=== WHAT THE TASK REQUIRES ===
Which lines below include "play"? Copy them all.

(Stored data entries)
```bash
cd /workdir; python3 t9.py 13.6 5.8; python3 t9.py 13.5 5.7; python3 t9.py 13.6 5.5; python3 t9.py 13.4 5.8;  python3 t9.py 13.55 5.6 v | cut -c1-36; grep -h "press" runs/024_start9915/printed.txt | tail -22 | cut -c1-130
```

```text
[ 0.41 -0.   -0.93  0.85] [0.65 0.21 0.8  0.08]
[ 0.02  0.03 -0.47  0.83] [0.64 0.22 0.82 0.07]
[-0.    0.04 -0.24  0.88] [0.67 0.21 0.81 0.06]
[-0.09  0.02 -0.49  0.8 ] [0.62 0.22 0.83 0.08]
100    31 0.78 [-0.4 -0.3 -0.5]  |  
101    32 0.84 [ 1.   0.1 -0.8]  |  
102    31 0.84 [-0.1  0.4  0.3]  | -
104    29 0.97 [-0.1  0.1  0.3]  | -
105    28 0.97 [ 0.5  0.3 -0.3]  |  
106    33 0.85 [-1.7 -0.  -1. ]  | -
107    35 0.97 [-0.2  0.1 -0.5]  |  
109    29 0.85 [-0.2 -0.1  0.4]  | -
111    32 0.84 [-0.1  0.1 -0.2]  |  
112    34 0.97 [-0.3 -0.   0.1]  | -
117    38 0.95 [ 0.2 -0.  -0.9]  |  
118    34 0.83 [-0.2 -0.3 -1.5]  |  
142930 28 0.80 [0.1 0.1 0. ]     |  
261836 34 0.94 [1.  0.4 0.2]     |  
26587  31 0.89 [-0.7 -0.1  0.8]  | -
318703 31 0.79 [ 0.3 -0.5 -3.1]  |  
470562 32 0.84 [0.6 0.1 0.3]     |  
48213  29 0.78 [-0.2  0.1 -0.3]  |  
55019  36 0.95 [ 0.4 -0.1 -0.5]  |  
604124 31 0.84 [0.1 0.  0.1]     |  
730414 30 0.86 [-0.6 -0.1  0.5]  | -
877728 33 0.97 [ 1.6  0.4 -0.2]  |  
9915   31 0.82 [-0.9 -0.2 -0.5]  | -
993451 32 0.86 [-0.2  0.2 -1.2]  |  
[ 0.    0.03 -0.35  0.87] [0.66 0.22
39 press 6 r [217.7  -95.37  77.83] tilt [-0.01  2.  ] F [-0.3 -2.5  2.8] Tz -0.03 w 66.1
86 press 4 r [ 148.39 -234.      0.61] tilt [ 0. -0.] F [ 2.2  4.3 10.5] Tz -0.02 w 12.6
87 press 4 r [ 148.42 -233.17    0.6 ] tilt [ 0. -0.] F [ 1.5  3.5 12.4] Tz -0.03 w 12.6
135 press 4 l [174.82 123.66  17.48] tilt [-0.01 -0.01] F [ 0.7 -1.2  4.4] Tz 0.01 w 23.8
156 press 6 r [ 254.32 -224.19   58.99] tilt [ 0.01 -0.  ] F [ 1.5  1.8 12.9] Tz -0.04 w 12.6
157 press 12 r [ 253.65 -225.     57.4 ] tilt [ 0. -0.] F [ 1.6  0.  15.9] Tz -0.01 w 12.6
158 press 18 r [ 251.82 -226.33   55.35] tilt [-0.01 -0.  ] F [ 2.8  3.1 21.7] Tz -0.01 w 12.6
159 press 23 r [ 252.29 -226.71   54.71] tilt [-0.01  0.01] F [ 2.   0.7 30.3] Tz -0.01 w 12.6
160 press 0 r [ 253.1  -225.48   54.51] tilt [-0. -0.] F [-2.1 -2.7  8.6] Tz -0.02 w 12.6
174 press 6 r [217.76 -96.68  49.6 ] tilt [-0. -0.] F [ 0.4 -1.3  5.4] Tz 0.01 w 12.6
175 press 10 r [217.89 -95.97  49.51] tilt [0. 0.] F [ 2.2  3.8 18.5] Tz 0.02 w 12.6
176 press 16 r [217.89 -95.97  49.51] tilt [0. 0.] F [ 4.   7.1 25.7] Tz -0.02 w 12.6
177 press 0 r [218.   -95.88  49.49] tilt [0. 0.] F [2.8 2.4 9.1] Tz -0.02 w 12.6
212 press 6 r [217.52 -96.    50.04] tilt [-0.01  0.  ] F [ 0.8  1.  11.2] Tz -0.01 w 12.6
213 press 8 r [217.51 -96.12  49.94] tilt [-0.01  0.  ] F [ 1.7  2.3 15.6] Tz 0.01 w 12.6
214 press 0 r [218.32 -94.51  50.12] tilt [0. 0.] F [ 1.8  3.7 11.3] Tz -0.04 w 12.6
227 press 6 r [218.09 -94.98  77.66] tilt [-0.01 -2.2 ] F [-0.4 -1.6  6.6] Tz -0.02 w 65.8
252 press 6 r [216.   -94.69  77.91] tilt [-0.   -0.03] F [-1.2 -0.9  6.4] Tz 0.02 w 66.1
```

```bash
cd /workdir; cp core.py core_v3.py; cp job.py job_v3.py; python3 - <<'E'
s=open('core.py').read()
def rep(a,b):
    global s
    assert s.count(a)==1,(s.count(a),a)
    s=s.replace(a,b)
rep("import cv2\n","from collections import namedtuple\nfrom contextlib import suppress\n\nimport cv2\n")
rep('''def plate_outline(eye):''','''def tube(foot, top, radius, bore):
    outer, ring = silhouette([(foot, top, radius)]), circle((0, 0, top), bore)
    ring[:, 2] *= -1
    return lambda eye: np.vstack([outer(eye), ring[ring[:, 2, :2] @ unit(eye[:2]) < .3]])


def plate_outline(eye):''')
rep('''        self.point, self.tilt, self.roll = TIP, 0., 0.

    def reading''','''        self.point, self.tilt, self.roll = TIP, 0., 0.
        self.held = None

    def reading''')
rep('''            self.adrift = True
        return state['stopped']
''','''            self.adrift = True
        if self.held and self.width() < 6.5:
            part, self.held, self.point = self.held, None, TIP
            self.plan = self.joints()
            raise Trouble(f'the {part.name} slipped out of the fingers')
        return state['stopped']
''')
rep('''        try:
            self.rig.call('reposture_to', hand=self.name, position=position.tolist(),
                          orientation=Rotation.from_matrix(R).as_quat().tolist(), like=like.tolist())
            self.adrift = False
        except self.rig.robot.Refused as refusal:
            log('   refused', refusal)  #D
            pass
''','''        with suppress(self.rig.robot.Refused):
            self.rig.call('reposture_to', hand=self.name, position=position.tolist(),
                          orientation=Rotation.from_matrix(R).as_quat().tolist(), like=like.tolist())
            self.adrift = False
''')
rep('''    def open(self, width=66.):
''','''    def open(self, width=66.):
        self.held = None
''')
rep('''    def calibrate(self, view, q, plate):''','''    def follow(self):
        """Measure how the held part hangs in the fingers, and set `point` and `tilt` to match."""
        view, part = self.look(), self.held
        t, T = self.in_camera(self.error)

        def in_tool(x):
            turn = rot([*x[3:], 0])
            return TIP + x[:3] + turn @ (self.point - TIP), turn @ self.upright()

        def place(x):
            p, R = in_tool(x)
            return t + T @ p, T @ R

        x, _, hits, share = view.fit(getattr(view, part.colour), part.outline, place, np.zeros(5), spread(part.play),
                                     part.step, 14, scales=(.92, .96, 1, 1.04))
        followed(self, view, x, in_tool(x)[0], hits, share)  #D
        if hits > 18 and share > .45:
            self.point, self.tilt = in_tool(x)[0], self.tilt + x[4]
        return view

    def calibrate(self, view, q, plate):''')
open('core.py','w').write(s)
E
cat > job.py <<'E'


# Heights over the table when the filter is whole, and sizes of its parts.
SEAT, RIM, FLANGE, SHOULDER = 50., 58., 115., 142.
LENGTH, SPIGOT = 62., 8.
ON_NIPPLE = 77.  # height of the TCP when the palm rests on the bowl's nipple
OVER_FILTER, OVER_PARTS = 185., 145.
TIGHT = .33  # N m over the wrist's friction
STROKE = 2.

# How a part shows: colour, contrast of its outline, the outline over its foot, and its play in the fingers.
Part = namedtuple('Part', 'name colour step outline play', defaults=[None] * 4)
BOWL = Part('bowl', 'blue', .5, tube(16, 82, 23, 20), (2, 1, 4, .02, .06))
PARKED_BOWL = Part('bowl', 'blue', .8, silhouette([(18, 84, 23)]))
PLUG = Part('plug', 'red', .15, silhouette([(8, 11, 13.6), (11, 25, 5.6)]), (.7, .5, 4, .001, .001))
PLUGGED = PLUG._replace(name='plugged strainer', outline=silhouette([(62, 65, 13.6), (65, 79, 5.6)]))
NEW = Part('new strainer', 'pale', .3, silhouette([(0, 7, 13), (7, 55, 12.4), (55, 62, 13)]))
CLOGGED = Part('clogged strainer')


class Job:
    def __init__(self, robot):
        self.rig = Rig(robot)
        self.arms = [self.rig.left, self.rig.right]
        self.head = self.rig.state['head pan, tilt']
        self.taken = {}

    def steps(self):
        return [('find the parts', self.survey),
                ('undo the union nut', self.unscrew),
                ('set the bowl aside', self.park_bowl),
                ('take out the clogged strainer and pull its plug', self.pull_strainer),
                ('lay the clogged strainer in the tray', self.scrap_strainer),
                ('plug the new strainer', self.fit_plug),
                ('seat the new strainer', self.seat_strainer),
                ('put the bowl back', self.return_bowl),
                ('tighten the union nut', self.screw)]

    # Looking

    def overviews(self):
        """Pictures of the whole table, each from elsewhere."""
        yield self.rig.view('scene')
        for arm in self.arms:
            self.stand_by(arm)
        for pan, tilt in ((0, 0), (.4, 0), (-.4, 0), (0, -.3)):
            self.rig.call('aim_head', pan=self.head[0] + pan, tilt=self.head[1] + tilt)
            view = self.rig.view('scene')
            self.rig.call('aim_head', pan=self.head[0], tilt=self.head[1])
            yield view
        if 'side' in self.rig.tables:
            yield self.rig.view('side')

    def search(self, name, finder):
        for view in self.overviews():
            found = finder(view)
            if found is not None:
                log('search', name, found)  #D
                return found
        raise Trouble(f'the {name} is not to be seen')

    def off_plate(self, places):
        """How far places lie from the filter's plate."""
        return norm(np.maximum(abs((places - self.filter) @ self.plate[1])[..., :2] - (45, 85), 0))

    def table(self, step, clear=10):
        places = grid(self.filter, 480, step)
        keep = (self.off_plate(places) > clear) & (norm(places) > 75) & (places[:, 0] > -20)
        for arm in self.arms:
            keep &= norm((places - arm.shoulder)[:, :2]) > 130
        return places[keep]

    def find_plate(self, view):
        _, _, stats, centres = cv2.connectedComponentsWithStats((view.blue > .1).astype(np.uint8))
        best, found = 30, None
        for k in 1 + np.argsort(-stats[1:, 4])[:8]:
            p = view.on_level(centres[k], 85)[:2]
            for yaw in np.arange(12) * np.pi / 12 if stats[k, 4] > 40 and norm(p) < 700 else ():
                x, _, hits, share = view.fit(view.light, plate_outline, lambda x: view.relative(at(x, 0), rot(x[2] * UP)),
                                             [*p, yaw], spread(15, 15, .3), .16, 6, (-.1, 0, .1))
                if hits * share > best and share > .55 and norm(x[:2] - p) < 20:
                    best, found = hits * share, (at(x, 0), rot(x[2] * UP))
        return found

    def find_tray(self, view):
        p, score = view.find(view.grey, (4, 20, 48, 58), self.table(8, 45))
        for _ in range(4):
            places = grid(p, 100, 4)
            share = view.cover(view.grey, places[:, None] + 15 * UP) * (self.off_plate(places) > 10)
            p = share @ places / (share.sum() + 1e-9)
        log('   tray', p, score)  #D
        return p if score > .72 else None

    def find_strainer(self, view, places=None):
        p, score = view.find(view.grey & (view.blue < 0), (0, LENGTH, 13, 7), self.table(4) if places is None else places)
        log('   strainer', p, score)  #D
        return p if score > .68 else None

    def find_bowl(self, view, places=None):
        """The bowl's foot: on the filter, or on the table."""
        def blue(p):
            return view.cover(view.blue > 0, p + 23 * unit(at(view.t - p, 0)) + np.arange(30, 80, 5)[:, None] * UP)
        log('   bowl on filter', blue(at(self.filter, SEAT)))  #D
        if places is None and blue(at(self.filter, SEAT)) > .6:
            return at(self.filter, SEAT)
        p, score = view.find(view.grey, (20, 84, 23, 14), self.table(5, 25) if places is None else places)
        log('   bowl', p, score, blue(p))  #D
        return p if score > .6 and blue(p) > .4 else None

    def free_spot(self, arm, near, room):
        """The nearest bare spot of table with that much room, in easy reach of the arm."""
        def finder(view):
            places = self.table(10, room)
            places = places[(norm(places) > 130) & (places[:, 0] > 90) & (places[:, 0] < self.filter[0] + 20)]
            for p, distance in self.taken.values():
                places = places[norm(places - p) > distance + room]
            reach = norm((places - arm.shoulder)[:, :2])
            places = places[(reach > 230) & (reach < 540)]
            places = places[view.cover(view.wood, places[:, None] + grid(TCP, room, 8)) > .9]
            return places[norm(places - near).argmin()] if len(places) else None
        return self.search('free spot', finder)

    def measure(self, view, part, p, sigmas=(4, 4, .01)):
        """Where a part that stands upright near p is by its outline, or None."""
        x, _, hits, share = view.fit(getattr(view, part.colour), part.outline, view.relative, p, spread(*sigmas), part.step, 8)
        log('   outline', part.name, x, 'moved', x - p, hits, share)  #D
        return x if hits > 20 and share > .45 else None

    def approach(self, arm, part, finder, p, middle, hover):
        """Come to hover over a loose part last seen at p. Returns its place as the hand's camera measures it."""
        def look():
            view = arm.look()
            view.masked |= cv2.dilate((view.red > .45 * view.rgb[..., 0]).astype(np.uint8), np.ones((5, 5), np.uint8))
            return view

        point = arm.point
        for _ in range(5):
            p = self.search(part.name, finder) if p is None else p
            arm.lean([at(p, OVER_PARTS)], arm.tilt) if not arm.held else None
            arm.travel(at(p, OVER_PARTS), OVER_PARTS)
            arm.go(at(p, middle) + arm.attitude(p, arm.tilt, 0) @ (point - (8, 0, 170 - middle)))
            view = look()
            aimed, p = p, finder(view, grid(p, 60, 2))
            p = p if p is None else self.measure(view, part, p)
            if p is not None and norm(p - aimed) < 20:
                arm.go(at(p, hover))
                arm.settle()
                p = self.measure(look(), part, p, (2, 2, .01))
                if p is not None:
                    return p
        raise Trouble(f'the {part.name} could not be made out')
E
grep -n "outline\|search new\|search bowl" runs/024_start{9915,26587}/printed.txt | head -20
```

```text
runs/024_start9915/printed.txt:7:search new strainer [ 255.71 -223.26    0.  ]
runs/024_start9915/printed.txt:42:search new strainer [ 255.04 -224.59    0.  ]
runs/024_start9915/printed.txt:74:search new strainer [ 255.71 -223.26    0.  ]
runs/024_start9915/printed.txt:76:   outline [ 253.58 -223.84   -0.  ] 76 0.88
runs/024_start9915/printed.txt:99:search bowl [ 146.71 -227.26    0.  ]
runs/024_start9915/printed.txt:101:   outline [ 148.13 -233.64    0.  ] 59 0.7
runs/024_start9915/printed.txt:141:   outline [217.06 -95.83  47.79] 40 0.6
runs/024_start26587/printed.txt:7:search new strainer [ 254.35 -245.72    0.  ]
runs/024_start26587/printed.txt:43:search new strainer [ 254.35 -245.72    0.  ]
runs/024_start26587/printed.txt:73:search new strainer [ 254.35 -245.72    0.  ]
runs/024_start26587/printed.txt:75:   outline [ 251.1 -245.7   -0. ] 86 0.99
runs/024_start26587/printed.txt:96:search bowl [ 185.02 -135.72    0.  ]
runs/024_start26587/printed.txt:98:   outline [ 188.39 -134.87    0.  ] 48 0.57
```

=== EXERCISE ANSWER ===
        x, _, hits, share = view.fit(getattr(view, part.colour), part.outline, place, np.zeros(5), spread(part.play),
# How a part shows: colour, contrast of its outline, the outline over its foot, and its play in the fingers.
Part = namedtuple('Part', 'name colour step outline play', defaults=[None] * 4)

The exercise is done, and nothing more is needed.